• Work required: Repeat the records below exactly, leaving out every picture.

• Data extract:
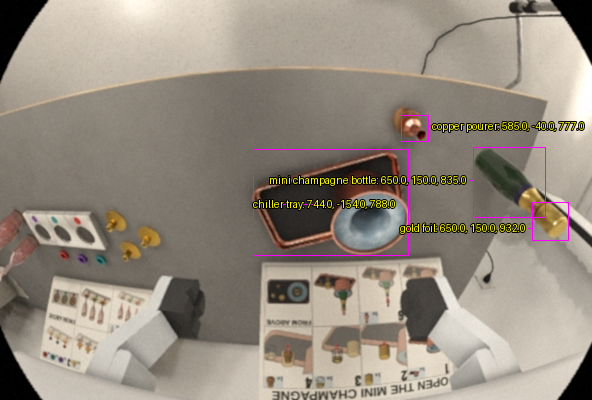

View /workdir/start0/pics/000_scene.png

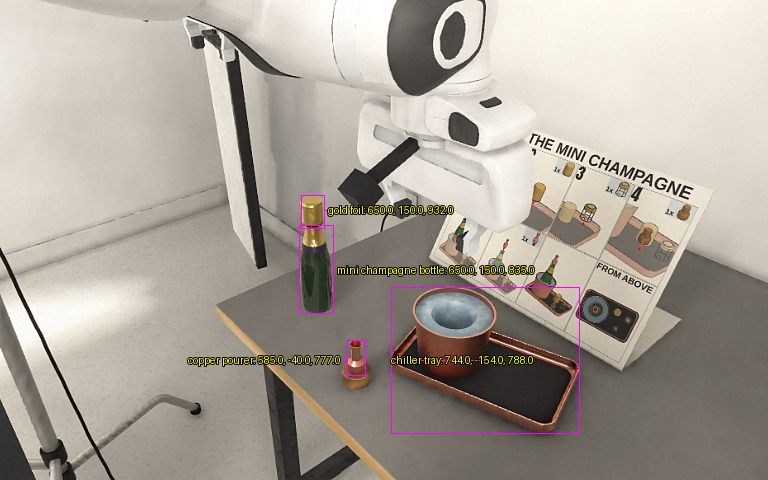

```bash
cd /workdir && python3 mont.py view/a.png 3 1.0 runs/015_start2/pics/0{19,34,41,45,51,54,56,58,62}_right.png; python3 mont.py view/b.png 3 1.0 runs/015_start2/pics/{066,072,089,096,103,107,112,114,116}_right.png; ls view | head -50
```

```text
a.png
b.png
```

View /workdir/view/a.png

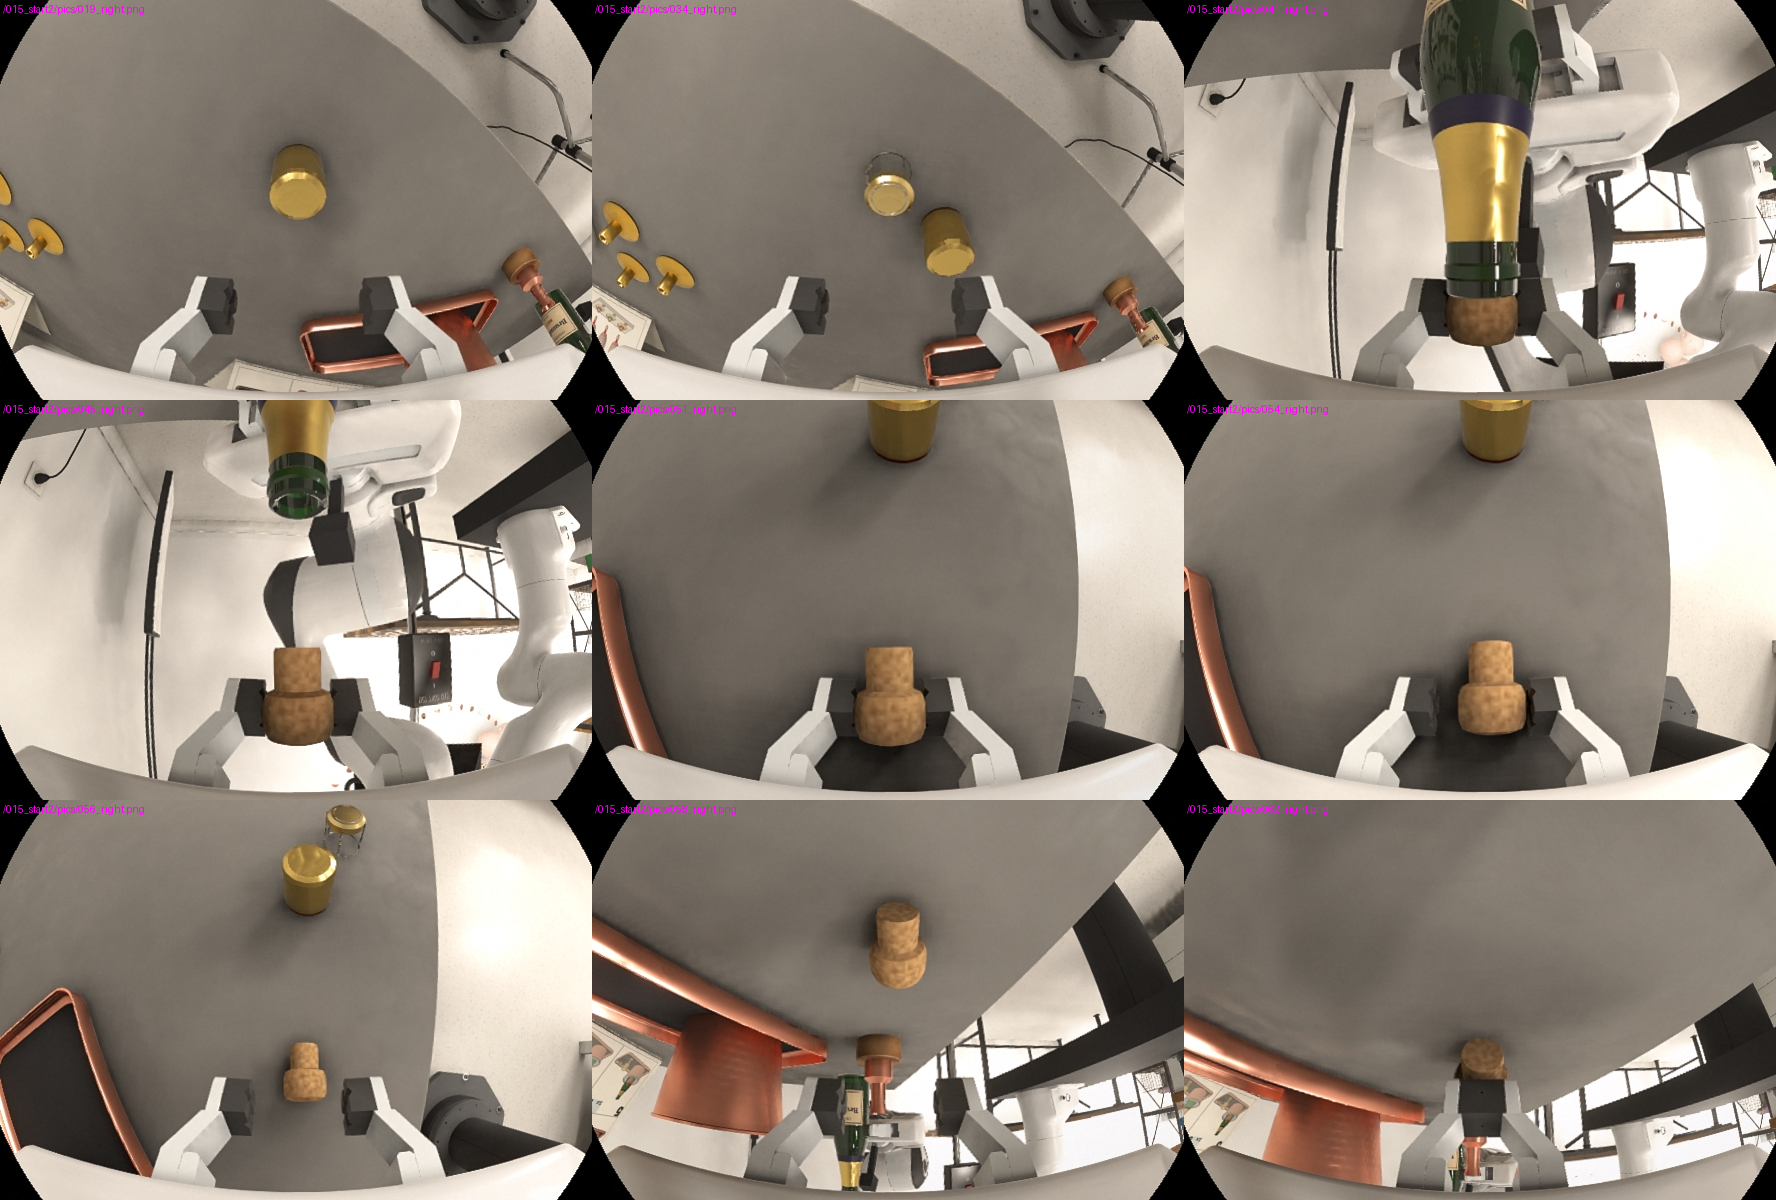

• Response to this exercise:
View /workdir/start0/pics/000_scene.png


```bash
cd /workdir && python3 mont.py view/a.png 3 1.0 runs/015_start2/pics/0{19,34,41,45,51,54,56,58,62}_right.png; python3 mont.py view/b.png 3 1.0 runs/015_start2/pics/{066,072,089,096,103,107,112,114,116}_right.png; ls view | head -50
```

```text
a.png
b.png
```

View /workdir/view/a.png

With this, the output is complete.